Читать «Проклятие золотого креста» онлайн - страница 5

Гилберт Кийт Честертон

Впечатление было такое, словно это — ископаемая рыба или иной вымерший организм, навсегда сохранившийся в застывшем море. Я не сразу уразумел, каким образом возникла у меня эта аналогия, в общем мало связанная с изображением, выцарапанным на камне. Потом я понял, что я подсознательно связал рисунок с первыми христианами, которые, подобно немым рыбам, обитали в этом мире молчания и неверного света, глубоко под землей. Наверху, над ними, при дневном свете ходили другие люди, они же двигались и жили во тьме, сумерках и безмолвии.
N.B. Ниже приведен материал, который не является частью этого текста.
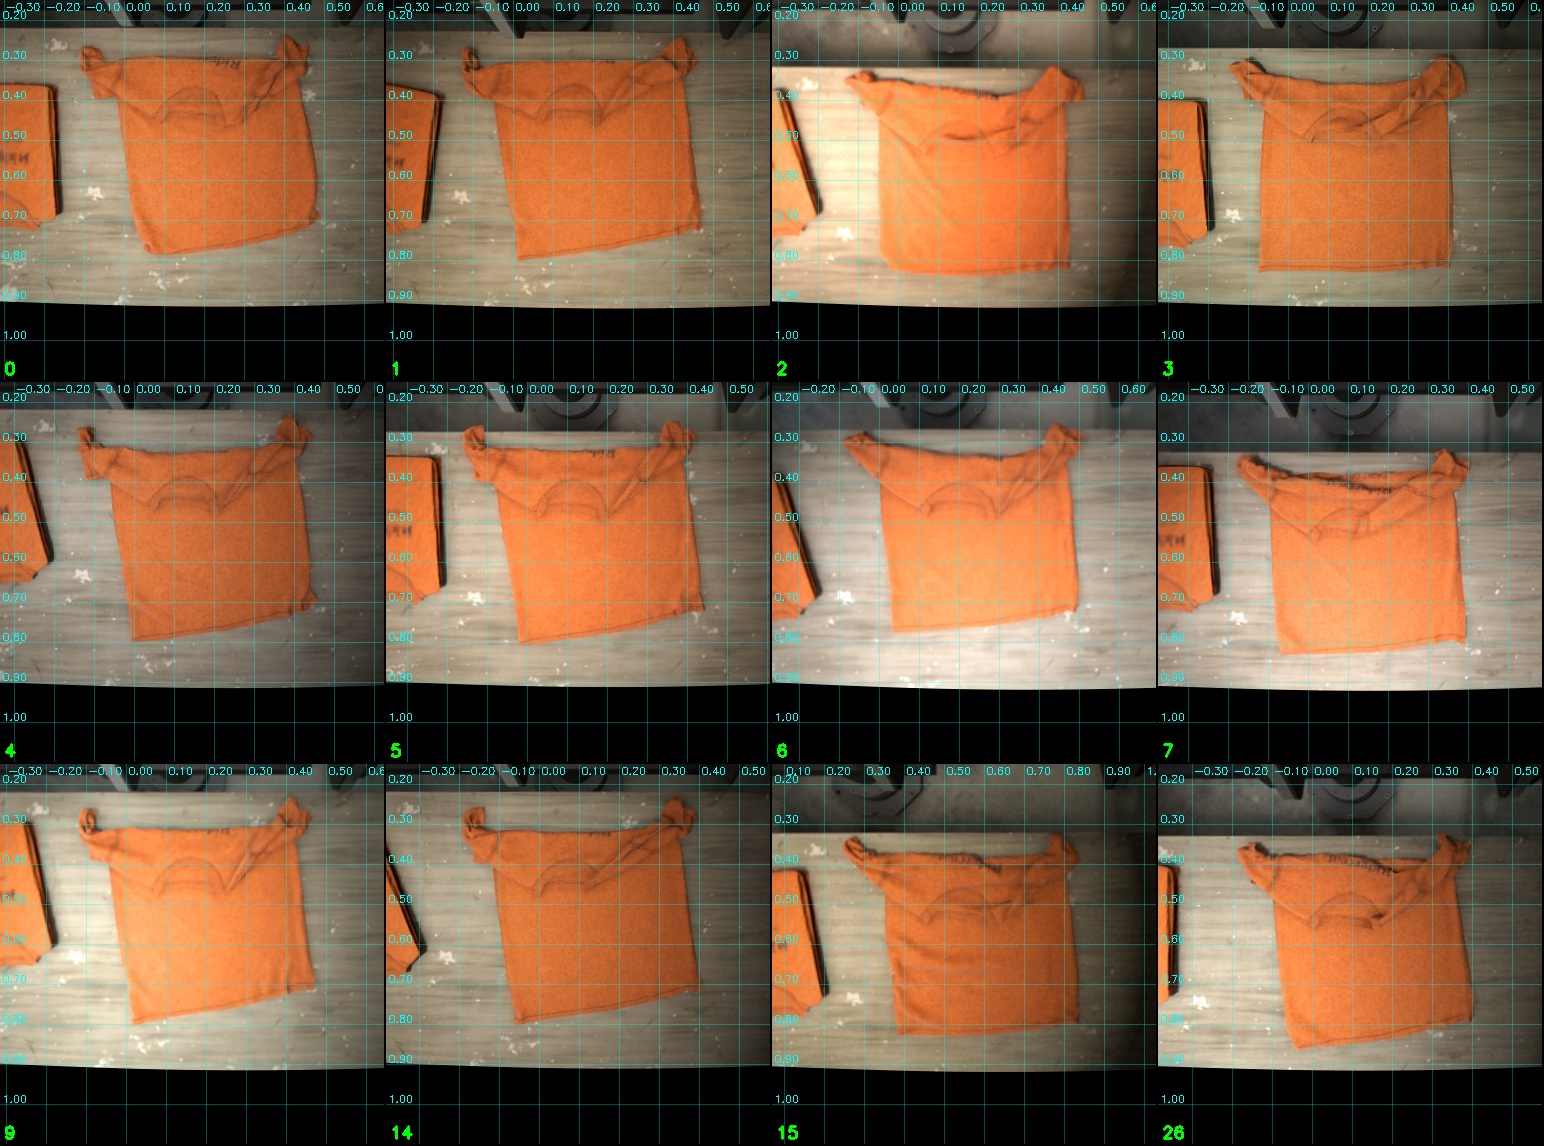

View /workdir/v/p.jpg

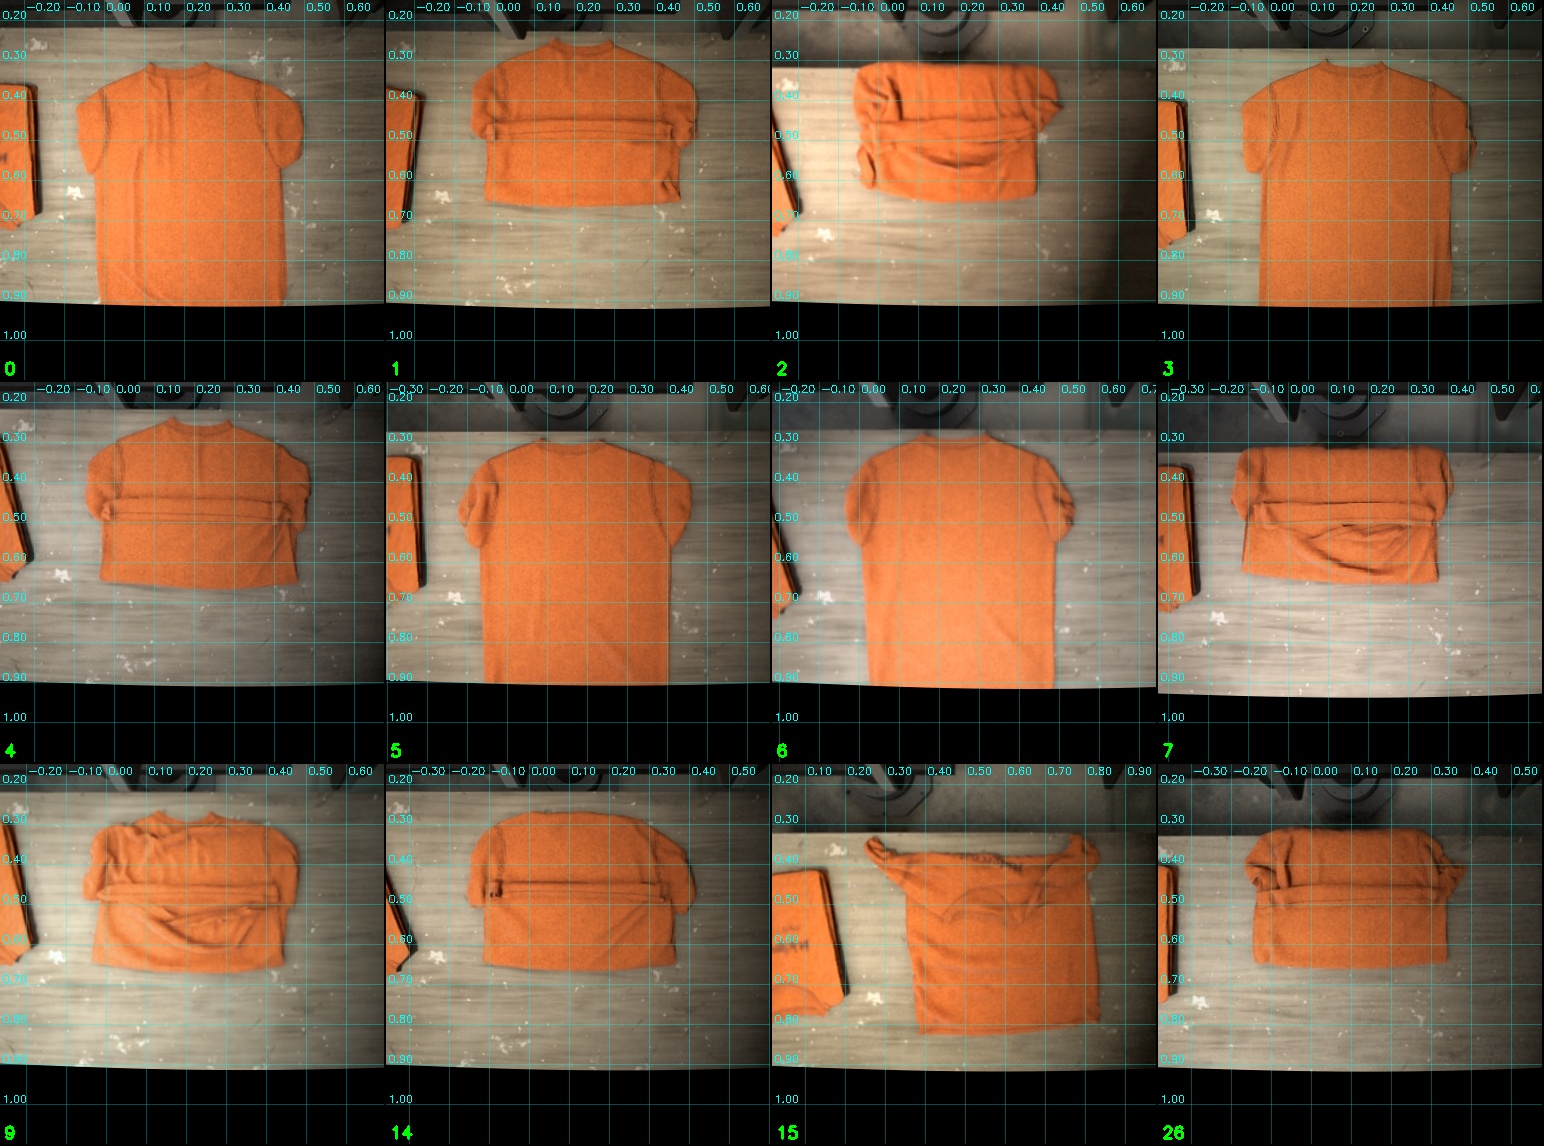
Кто бродил в коридорах каменных подземелий, тот знает о возникающей там иллюзии — кажется, что кто-то следует за вами или идет впереди. Иллюзию создает эхо подземелья, и она настолько реальна, что одинокому путнику трудно поверить, что он действительно один. Я привык к этому и не беспокоился, пока не увидел на стене символическую рыбу. Увидев, я остановился, и в ту же секунду сердце у меня тоже почти остановилось, ибо я стоял на месте, а эхо моих шагов не умолкло.

Я побежал, и мне показалось, что призрак впереди меня тоже побежал, но звук его шагов не повторял в точности звука моих шагов. Я опять остановился, и шаги впереди меня затихли, но я мог поклясться, что затихли они на мгновение позже. Я вопросительно крикнул и услышал ответ. Но это был не мой голос.

Звук доносился оттуда, где поворачивал кольцеобразный коридор; и за все время этой жуткой, таинственной гонки кто-то всегда останавливался и говорил на одном и том же расстоянии от меня, за поворотом каменной стены. Небольшое пространство впереди меня, освещаемое светом моего фонарика, всегда оставалось пустым, как пустая комната.

Вот при каких обстоятельствах я вел переговоры не знаю с кем, вплоть до того момента, когда забрезжил первый луч дневного света, но даже и тогда я не понял, каким образом тот человек выбрался наружу. Впрочем, там, где лабиринт выходил на поверхность, было много боковых отверстий, расселин и трещин, и ему нетрудно было, выкарабкавшись наружу, вновь нырнуть в одно из таких отверстий (и опять оказаться под землей. Как бы то ни было, выбравшись на поверхность, я оказался на одной из мраморных террас ступенчатого склона высокой горы. Островки растительности казались сочными, почти тропическими, на фоне идеально чистого камня, словно спорадические проявления восточного духа на склоне великой Эллинской цивилизации. Внизу простиралось голубовато-стальное море. Лучи слепящего солнца падали вниз на безлюдный и безмолвный мир. Ни самое легкое шевеление травы, ни самая слабая, призрачная тень не выдавали присутствия только что скрывшегося человека.

То был страшный диалог — и сближающий нас, и глубокий, и, в каком-то смысле, непосредственный. Некто, не имевший ни тела, ни лица, ни имени, называл меня по имени в этих каменных склепах и щелях, где мы были заживо похоронены, и говорил так спокойно, так бесстрастно, словно мы сидели друг против друга в мягких креслах какого-нибудь клуба. Он сказал мне тем не менее, что убьет меня или любого другого, кто взял этот крест со знаком рыбы. Он откровенно признался, что не настолько глуп, чтобы напасть на меня здесь, в лабиринте, зная, что у меня заряженный револьвер и шансы наши одинаковы. В той же бесстрастной манере он поведал мне, что составит план моего убийства, исключив возможность неудачи, равно как и опасность для себя лично, — составит его с искусством китайского ремесленника или японской вышивальщицы, вкладывающих все свое мастерство в то, что должно стать итогом их жизни.